もし、ちゃんとメタルギア、あるいは小島作品をやり込んでいる方が「このとおり作品に対する姿勢が高橋源一郎的だ」とおっしゃるななら、反論できないかも知れない。

・少なくとも自信を持って言えるのは、「高橋源一郎は、小説について自覚的ではあるが、決してメタな手法を多用する作家ではない」ということ。「ペンギン村」や「サザエわーるど」を活用していても、あれは「小説」の枠内を意図的に出ようとはしていないでしょう?

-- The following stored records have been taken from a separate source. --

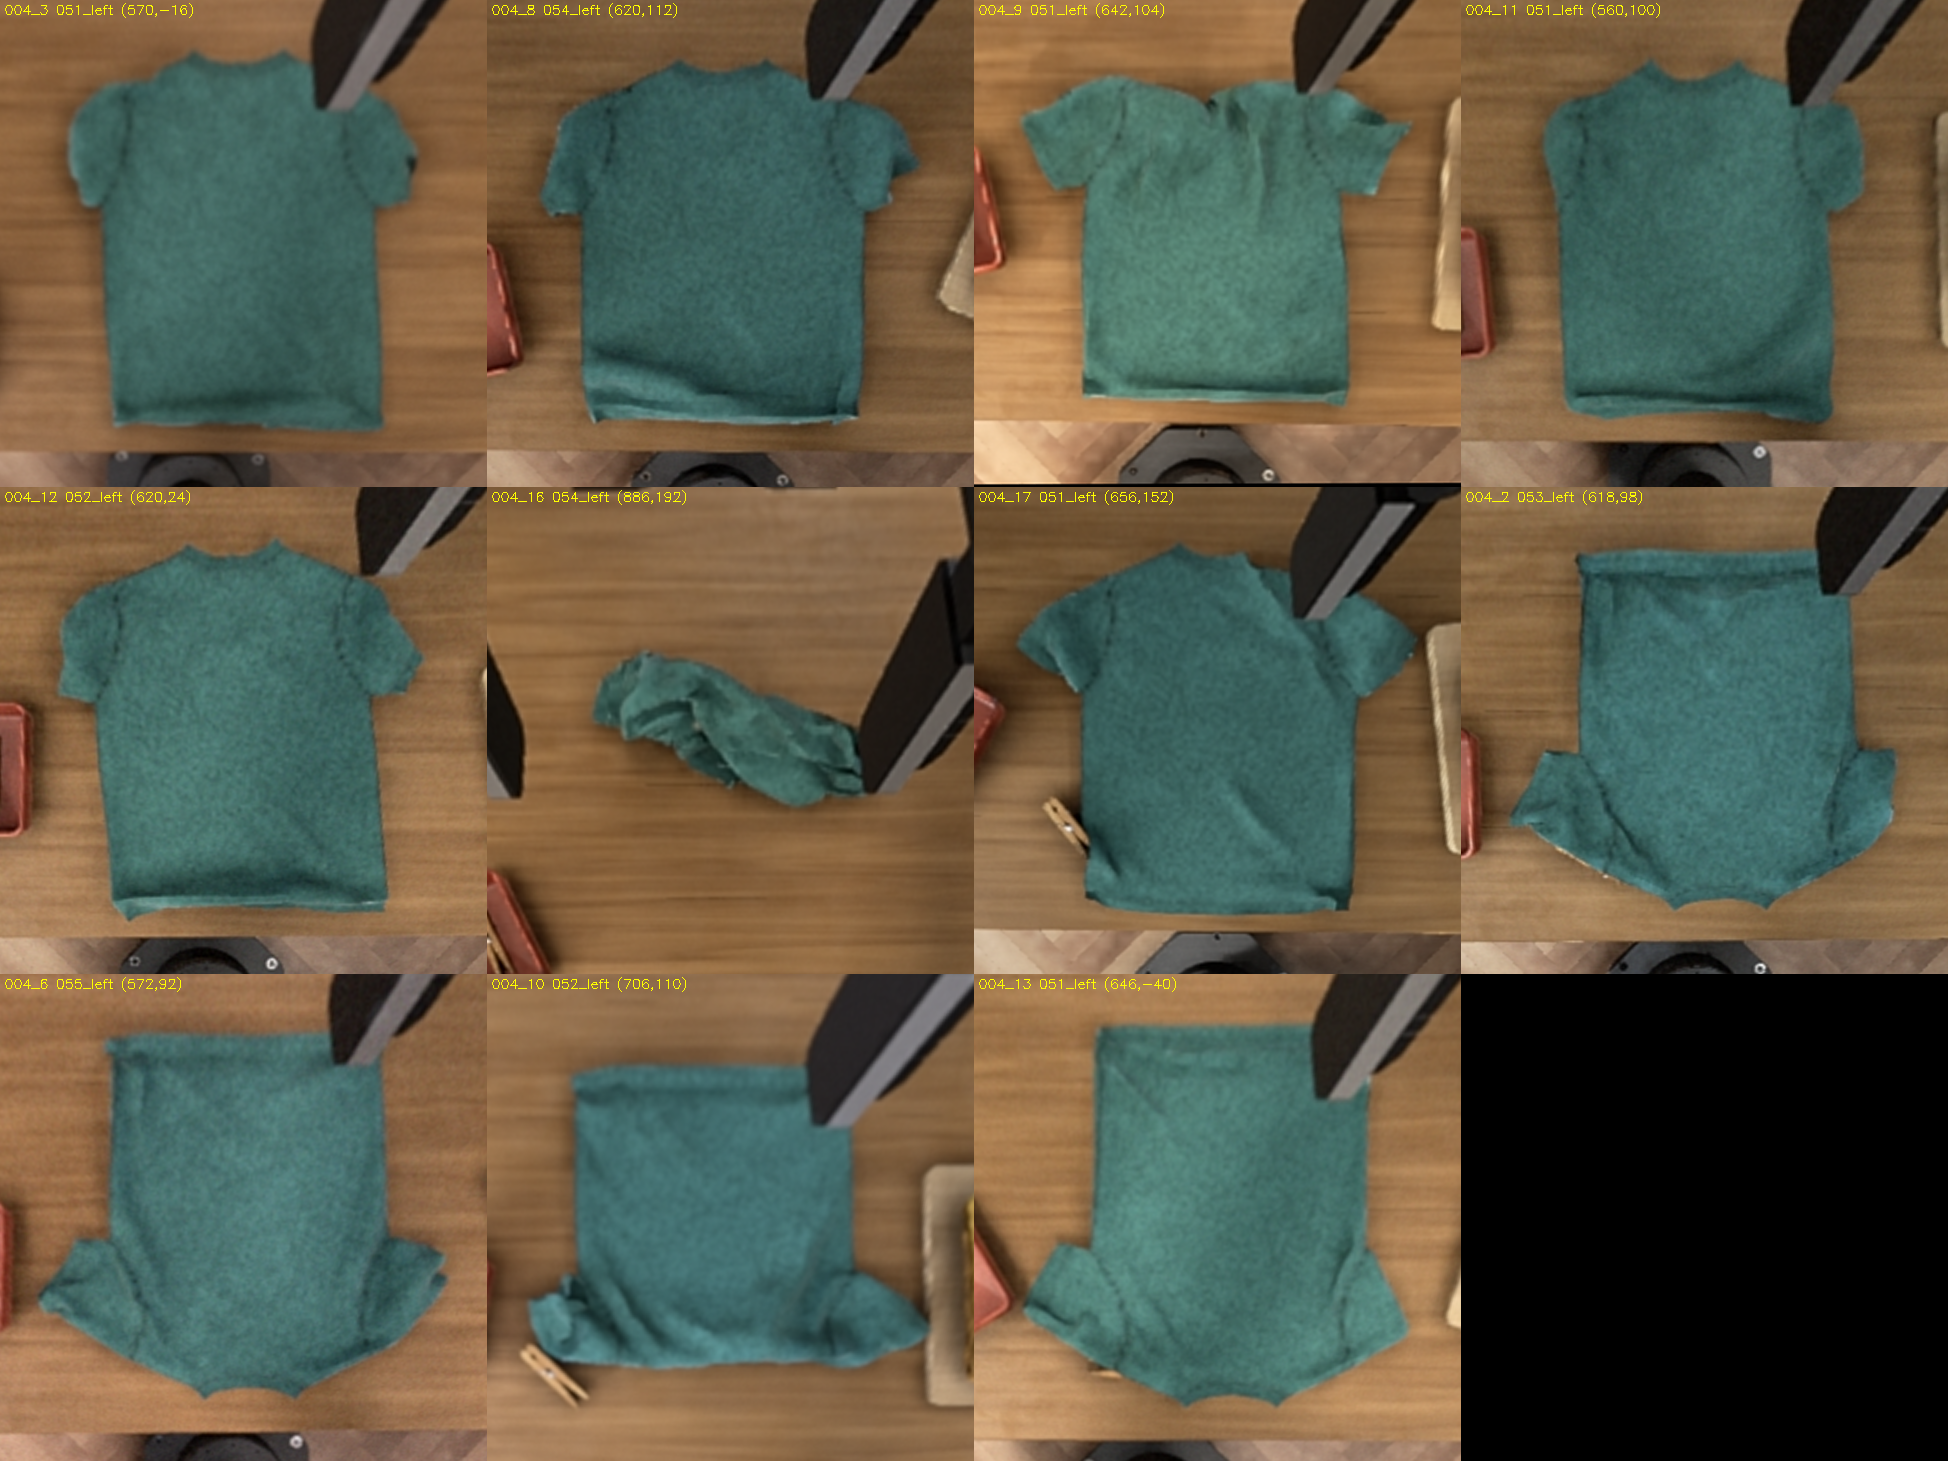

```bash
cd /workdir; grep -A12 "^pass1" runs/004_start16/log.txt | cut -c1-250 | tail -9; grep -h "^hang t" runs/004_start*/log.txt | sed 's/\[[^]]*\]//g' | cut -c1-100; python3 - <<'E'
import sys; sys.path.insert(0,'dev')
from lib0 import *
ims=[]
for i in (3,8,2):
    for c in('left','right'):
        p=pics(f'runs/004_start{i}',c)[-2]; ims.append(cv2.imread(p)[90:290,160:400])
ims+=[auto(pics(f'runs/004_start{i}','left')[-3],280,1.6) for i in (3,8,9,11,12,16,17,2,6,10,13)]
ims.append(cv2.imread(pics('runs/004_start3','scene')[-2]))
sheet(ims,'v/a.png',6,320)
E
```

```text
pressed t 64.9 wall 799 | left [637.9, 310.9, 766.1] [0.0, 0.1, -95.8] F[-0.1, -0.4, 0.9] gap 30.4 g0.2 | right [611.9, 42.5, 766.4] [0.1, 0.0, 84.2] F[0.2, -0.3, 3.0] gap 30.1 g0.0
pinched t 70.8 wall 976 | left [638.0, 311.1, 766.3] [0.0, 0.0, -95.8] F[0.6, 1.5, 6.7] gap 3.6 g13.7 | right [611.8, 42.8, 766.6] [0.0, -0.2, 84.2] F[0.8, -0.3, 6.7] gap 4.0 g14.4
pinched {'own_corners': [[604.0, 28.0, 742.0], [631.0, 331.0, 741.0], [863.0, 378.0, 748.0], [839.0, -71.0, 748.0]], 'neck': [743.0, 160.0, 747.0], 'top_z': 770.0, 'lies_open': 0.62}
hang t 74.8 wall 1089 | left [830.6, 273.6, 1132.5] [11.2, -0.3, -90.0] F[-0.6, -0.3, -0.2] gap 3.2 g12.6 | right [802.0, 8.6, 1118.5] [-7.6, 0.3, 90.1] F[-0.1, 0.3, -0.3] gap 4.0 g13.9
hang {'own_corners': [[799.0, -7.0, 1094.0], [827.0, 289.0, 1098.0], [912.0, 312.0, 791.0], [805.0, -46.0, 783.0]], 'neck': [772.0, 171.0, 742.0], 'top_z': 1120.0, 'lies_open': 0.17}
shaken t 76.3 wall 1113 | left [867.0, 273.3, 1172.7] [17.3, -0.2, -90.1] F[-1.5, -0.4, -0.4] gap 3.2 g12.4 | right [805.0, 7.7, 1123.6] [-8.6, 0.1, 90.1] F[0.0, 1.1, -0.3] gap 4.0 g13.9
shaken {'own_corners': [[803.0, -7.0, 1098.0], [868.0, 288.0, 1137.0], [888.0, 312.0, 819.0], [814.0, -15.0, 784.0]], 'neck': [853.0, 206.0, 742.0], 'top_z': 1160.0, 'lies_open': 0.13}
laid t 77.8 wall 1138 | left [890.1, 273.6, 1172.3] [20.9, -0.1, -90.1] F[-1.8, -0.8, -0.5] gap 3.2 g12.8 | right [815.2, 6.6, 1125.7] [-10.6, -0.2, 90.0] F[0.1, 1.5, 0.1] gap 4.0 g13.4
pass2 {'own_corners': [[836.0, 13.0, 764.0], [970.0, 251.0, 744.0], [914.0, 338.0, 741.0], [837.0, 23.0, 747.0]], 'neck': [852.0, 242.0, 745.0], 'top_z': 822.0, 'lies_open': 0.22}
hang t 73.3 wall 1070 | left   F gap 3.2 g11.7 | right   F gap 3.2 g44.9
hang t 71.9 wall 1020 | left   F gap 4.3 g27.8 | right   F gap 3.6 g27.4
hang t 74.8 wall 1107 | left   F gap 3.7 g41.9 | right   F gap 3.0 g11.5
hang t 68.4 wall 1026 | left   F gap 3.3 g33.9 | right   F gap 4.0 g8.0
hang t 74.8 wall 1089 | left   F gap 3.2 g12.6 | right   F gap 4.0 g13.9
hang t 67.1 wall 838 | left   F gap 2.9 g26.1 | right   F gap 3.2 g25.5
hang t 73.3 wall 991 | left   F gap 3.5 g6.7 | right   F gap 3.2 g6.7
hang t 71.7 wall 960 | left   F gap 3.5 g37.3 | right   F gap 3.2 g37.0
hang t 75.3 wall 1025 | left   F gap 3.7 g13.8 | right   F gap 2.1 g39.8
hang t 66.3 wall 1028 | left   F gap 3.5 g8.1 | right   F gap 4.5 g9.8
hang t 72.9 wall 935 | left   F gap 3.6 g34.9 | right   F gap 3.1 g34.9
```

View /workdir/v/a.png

○ 異論反論オブジェクション待ってまーす。いやマジで。  


<11月4日・水>
◇ こちらの日記に記述された「ムーラン」評を拝見した。その批判的内容についてはおっしゃるとおり、なんであるが、同時にやはり「何故、オレはムーランが好きなのだ」という問いかけをしてしまう。で、これがやはり「好き」なんだなあ。好みの問題ももちろんあるのだけど、それとは違う観点からも、もっとほめらるチャーミングな映画だと思っている。手短にいうと、「ムーランってチャーミングな娘である」ということをあの映画は非常に上手く描いていると思う。テーマ主義なんてクソくらえ(苦笑・いつものお前の立場と違うだろ)で、「多くの物語は人物の魅力を描くだけに物語を用意している」ということから考えれば、やはり「ムーラン」は俺的には面白かったのだ。 え、つり目がいやだって? それはやっぱり好みの差ってヤツですね。オレは、「ムーラン」を彼女にしてもいいぐらい好きだけど、あんまりアジア人的ステロタイプキャラとは思えなかったんですよ。顔の個性、ぐらいの感覚で。

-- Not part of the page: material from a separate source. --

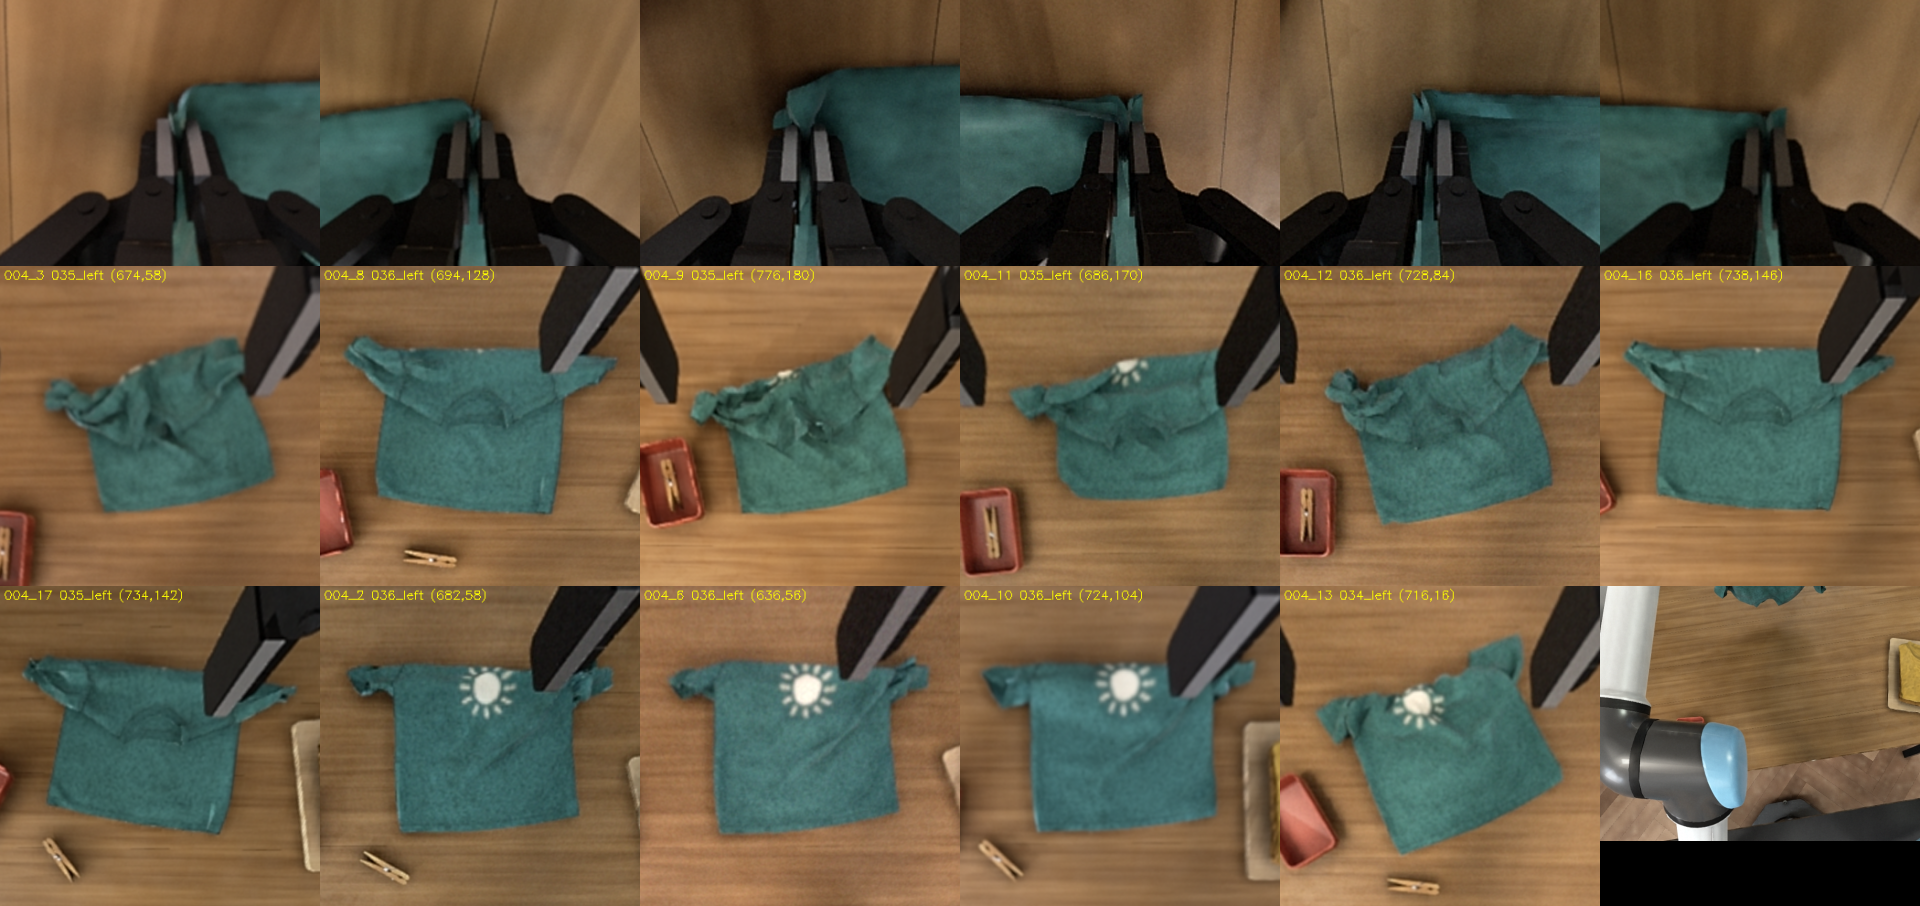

 ちなみに個人的に疑問に思うのは、首都と雪山の距離感がけっこういい加減にみえたところ。


<11月5日・木>
◇ 仕事。昨晩、夜更かししたためにちょっと眠いかも。

○ 安達哲の「さくらの唄」にこんな回想シーンが出てくる。幼稚園児だった主人公が、神経を使って丁寧に砂の城を造っている。そこに、繊細さのかけらもない「体育のできるヤツ」が現れて、その城を勝手に共作にしようとしてしまい、奇怪な基地に作り替えてしまう。主人公は、ここに世の中のルールの象徴を見るわけなのだけれど、彼に共感する人は結構多いのではないだろうか。
 
 これは、世の中には、世の中をちゃんとさせようとしている人と、そうでない人がいる、という発想だ。この2つは別に直接ぶつかり合って争っているわけではなく、どちらかというと、陰と陽というか、足してみてどちらかが多いかで、世界の進む方向が決まっている、そんなイメージで捉えられる世界観というのも、それなりにリアリティがある。ボクがこれに一番似ていると思うのは、共産党の「今はさまざまな障害があるために不完全な社会であるが、それを取り除けば完全な社会がありえる」という進歩史観であるけれども、別にこの種類の発想は、共産党だけにかぎったことではない。会社の仕事や、学校の活動のなかでも実感できると思っている人は多いだろう。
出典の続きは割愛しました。